【震災1年】ベイエリア津波対策模索 土のう増やし商品などを高い場所に
update 2012/3/6 12:30
函館でも2メートルを超える津波が押し寄せた東日本大震災。西部地区のベイエリア周辺は冠水し、建物や車の損傷被害が多かった。津波対策を考えて復旧工事をしたり、土のうの数を増やした企業などはあるが、津波に関する対策は模索中のところが多いようだ。
函館海洋気象台によると、西部地区の津波の最大の高さは大町で2・6メートル。金森商船(末広町)では約1・2メートル冠水した。同社はこれまでも台風などで浸水しており土のうを用意していたが、震災後は数を2倍に増やした。倉庫の中ではリフトで運びやすいようにパレット上に置き、運ぶ場所を袋に明記している。「建物入り口前には土のうだけでなく、板も置き二重にする」と同社。このほか漏電防止のため、コンセントを高い場所に移動させたところもあるという。
函館国際ホテル(大手町)では、土のうの数を約3倍に増やした。同ホテルでは駐車場にあった多くの宿泊客や従業員の車が浸水被害に遭った。「海抜の高い函館山のふもとで、車を移動する場所を探すことを考えている」と同ホテル。地震発生当時は外出した宿泊客の所在が分からなくなることもあり、「震災で残った課題は多い。早急に対策を考えたい」としている。

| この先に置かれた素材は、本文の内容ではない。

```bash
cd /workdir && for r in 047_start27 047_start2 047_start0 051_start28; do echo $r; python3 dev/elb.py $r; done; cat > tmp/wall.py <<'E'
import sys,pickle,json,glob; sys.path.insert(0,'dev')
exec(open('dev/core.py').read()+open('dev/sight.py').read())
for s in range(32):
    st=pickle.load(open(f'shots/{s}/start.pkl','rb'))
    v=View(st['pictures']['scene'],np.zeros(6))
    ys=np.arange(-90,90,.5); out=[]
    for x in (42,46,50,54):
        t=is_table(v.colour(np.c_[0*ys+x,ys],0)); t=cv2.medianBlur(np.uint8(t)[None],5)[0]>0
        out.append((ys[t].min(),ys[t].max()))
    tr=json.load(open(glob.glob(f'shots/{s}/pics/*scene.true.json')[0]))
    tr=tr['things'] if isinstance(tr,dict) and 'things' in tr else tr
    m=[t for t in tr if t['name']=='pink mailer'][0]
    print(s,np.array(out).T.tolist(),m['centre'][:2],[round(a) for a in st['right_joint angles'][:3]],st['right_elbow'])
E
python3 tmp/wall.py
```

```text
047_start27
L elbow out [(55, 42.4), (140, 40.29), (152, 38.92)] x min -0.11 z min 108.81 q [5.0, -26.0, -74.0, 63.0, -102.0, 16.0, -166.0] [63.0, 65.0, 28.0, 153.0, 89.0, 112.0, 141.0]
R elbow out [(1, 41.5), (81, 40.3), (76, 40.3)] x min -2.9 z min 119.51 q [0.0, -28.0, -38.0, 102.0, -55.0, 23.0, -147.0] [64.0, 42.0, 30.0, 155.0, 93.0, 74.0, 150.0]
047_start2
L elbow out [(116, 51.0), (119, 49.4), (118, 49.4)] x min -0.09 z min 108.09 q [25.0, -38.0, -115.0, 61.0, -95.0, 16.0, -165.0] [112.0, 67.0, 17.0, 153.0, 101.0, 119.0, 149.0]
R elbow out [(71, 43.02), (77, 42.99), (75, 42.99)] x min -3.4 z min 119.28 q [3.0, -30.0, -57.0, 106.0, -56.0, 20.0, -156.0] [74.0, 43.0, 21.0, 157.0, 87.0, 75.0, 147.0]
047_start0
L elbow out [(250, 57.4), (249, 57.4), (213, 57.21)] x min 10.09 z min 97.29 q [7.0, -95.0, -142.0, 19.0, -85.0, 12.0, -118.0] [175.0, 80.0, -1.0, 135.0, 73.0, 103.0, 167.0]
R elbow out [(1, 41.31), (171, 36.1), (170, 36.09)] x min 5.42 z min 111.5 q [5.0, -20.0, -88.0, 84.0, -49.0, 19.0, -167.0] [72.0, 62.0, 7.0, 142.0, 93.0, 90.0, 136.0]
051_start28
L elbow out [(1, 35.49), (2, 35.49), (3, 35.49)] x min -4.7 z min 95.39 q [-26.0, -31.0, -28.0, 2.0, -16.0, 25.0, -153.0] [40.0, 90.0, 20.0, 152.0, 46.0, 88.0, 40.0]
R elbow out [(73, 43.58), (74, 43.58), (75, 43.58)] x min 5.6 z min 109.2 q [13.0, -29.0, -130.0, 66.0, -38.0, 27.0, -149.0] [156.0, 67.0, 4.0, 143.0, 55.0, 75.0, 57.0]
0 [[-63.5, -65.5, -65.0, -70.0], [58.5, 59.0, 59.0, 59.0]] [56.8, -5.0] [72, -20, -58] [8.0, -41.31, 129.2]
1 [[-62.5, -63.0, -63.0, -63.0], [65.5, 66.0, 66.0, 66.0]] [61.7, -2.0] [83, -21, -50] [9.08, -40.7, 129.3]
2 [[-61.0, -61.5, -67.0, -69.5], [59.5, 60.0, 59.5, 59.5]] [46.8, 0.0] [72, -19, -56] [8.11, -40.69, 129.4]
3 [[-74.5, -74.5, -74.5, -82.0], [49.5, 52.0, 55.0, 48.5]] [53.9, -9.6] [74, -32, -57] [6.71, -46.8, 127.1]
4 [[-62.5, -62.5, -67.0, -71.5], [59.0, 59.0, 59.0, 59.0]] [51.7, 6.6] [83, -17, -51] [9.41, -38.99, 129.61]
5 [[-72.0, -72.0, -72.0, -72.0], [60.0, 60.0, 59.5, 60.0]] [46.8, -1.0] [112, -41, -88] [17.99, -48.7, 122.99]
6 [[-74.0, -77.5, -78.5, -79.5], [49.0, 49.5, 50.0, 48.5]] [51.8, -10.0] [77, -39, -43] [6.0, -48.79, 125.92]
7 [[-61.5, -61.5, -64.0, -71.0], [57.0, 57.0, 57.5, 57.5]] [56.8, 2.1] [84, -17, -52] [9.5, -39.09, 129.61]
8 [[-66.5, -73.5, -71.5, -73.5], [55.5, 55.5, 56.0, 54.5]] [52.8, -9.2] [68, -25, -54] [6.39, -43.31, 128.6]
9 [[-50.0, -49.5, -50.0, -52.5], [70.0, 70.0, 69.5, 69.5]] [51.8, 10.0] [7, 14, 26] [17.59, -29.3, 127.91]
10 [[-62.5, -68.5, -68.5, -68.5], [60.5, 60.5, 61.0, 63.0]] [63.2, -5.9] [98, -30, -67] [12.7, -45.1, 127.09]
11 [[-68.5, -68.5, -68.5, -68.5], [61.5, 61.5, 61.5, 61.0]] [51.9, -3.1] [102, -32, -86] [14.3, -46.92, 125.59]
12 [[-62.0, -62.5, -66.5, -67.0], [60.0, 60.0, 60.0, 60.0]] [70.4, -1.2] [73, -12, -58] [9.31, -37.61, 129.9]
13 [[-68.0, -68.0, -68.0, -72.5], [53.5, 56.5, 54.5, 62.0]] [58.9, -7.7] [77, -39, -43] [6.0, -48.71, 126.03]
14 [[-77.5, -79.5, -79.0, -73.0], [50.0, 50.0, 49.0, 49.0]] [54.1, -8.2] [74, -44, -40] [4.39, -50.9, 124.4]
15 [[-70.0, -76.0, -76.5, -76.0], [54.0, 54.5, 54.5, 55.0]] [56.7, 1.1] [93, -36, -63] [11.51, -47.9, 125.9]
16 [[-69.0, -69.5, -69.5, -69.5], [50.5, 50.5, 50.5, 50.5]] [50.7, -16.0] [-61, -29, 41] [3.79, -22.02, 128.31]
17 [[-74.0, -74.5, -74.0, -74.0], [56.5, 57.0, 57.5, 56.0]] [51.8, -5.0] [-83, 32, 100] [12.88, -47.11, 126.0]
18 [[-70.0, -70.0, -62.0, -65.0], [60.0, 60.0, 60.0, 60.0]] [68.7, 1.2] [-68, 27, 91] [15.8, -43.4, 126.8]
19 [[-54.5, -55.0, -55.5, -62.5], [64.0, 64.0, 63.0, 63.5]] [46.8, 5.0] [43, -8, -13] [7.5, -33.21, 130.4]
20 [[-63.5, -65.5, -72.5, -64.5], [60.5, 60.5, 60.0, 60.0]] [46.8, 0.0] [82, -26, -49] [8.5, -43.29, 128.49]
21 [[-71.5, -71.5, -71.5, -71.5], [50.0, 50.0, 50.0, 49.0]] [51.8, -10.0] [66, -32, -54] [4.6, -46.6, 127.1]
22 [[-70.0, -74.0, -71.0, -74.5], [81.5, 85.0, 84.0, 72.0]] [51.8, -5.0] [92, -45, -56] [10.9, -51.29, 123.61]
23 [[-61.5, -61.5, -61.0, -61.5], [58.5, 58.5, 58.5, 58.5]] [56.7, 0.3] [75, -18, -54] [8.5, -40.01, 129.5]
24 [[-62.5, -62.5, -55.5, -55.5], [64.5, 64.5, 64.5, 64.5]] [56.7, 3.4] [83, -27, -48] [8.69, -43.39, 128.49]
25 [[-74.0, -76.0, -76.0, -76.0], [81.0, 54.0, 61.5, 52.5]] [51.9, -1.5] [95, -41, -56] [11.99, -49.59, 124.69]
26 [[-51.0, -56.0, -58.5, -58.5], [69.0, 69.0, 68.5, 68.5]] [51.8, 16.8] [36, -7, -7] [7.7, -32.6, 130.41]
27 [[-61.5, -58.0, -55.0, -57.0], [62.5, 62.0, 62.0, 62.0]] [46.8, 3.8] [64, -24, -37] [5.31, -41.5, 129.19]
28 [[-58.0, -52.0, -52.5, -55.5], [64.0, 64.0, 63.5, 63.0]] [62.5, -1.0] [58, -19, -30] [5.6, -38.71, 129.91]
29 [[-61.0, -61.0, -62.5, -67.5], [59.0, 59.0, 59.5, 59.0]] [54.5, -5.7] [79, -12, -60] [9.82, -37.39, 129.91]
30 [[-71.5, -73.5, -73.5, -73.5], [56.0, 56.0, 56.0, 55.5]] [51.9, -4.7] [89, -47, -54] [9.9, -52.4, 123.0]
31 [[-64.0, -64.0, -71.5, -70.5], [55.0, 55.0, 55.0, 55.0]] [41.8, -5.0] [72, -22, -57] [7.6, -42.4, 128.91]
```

市水産物地方卸売市場(豊川町27)では駐車場フェンスが倒壊したため、復旧時に基礎部分をしっかり固めた。「津波対策で施設面を大幅に見直そうとしても、費用の問題がある」と同場。はこだて海鮮市場本店(豊川町12)では「商品やレジ機械の場所を高くしたが、浸水を防ぐのは建物の入り口が多く、大きな対策を取るのは難しい。客と従業員の安全確保は徹底している」と話す。
梶原昆布店(豊川町23)は、これまでなかった土のうを用意し、作業機械の場所を高くした。「これだけの対策では足りないだろうが、どうすれば万全なのかは分からない」と同店。豊川町のある飲食店では「昨夏に土のうを買ったが、外に置いていたら雪で埋まり、今は使えない。店を元に戻すだけでも大変だったのに、土のうを置く場所を確保するのに、また苦労しなければ」とため息を交えた。
いずれも浸水の被害から立ち直るも、これらに掛かった費用や落ち込む観光客の対策で多くの時間を費やしてきた。津波を含めた本格的な防災対策を考えるのは、今後の課題になっている。
一方、函館市地域交流まちづくりセンター(末広町4)は、市の避難所ではないものの、避難してきた人への対応や、道内で大きな災害があった場合、支援活動をする団体との連携を検討していく。「被災者、支援者両方に対する対策が重要」と説いている。